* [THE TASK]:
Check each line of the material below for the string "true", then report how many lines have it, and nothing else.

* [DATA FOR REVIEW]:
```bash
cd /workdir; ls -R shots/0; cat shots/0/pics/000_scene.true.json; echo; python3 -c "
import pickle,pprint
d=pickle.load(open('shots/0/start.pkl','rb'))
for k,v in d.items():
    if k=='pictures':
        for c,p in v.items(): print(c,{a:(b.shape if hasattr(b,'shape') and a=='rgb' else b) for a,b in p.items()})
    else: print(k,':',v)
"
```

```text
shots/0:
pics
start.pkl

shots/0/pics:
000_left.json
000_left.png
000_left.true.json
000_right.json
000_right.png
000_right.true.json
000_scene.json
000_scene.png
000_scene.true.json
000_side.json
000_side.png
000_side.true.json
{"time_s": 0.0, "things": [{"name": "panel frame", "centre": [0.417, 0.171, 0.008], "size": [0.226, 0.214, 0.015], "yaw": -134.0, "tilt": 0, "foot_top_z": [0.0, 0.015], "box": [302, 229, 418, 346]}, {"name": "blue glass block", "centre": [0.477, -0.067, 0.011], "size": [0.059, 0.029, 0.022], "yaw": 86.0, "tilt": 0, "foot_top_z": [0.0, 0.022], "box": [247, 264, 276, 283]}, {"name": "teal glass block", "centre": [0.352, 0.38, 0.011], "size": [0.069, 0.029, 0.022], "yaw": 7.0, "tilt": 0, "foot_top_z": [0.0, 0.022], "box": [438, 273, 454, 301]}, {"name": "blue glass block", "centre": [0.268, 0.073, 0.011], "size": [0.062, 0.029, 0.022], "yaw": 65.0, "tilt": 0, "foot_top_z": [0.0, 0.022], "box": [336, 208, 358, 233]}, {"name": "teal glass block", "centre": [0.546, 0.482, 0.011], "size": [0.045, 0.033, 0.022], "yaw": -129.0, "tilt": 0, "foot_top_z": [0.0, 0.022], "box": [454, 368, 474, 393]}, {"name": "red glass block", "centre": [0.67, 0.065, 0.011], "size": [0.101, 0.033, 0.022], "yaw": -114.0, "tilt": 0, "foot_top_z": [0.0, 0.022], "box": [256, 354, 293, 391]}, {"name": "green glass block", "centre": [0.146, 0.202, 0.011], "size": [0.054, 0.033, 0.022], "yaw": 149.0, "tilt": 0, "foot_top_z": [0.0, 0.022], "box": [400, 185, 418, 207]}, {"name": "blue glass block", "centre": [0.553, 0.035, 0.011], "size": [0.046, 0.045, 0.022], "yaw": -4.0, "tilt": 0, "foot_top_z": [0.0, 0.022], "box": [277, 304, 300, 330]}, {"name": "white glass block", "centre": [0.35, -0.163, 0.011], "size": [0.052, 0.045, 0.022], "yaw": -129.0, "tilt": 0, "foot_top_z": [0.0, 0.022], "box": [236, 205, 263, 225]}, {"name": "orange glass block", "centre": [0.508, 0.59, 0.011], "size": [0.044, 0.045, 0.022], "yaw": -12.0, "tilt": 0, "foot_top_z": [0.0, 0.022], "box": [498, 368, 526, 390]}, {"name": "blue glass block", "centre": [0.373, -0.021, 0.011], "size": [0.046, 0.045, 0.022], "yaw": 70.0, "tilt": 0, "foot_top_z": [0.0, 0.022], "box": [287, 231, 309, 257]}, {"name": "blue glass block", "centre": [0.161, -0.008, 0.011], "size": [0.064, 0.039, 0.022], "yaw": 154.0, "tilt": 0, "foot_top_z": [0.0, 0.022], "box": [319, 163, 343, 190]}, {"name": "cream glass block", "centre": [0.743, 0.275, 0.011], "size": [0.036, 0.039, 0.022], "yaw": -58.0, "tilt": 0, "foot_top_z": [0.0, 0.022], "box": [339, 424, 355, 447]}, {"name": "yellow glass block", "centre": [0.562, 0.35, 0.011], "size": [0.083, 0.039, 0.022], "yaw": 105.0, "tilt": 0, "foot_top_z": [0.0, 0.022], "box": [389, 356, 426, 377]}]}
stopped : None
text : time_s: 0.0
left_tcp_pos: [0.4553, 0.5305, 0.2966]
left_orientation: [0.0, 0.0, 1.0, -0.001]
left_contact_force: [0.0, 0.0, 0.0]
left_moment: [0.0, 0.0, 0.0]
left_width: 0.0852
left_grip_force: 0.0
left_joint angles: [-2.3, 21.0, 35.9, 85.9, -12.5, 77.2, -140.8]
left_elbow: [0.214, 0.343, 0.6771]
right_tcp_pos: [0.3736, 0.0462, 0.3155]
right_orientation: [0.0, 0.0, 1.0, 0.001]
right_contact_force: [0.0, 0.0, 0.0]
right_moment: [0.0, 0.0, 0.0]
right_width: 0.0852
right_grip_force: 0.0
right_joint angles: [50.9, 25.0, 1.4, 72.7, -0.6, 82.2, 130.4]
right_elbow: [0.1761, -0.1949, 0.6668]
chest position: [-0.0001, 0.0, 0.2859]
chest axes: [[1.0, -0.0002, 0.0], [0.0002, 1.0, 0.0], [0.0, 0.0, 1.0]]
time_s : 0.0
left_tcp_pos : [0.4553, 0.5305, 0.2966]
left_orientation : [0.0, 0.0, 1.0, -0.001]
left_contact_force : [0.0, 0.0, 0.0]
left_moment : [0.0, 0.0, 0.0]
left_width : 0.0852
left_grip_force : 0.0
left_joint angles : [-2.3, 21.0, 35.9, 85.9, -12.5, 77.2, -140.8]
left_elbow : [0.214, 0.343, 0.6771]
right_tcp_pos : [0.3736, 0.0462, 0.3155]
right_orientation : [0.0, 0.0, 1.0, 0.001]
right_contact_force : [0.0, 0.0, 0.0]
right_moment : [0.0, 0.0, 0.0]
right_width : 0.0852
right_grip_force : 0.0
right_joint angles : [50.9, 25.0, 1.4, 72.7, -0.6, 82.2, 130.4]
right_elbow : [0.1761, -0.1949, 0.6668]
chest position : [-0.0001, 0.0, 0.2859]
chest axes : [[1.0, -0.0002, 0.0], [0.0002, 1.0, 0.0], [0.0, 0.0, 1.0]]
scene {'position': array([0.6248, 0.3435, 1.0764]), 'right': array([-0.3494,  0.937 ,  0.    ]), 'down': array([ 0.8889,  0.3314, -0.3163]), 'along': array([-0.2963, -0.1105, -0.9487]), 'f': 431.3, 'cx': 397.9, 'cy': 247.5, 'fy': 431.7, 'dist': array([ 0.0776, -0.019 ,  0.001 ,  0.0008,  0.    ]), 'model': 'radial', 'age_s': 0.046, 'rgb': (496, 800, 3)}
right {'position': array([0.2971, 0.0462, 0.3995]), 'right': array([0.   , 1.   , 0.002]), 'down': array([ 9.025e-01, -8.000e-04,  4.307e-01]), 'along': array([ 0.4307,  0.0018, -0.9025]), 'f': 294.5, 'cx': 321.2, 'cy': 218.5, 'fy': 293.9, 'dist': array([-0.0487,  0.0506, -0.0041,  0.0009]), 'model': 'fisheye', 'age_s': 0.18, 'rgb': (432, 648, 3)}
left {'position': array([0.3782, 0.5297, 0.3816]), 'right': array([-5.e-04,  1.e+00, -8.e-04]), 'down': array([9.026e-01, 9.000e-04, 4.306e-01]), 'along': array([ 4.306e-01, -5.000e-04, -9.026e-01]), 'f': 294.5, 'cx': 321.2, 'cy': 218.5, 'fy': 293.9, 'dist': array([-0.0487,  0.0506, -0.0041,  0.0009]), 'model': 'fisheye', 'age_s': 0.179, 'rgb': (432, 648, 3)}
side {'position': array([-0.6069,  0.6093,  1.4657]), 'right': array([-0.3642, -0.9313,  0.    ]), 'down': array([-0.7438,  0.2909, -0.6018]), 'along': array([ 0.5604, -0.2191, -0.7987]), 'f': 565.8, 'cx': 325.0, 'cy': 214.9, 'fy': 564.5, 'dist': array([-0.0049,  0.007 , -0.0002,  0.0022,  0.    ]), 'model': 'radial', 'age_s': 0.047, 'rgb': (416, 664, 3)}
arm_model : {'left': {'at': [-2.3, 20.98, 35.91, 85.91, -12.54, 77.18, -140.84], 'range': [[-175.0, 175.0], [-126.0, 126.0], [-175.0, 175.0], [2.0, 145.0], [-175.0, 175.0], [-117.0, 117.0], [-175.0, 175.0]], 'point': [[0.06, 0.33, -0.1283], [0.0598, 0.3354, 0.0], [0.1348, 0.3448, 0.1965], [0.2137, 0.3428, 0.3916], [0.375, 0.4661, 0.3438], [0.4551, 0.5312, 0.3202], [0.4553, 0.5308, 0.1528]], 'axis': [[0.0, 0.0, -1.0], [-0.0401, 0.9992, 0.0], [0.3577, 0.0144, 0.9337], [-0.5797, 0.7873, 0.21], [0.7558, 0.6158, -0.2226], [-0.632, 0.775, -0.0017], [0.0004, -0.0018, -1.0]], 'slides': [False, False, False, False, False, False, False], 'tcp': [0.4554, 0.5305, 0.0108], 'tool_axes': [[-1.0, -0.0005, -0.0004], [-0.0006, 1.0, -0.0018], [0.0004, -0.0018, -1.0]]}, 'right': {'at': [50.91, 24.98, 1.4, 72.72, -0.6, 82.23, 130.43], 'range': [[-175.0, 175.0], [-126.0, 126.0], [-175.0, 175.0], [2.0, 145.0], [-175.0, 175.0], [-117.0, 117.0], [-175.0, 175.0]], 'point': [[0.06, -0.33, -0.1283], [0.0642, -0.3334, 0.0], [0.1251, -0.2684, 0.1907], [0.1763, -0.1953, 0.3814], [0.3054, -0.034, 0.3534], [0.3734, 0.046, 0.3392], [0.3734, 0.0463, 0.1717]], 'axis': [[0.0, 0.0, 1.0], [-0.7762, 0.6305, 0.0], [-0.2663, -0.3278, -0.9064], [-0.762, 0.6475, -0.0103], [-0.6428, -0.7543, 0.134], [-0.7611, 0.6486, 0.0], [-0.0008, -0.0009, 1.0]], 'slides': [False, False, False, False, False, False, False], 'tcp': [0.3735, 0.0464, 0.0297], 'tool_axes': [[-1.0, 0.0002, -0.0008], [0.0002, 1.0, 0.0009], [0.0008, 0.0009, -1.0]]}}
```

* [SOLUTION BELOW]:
5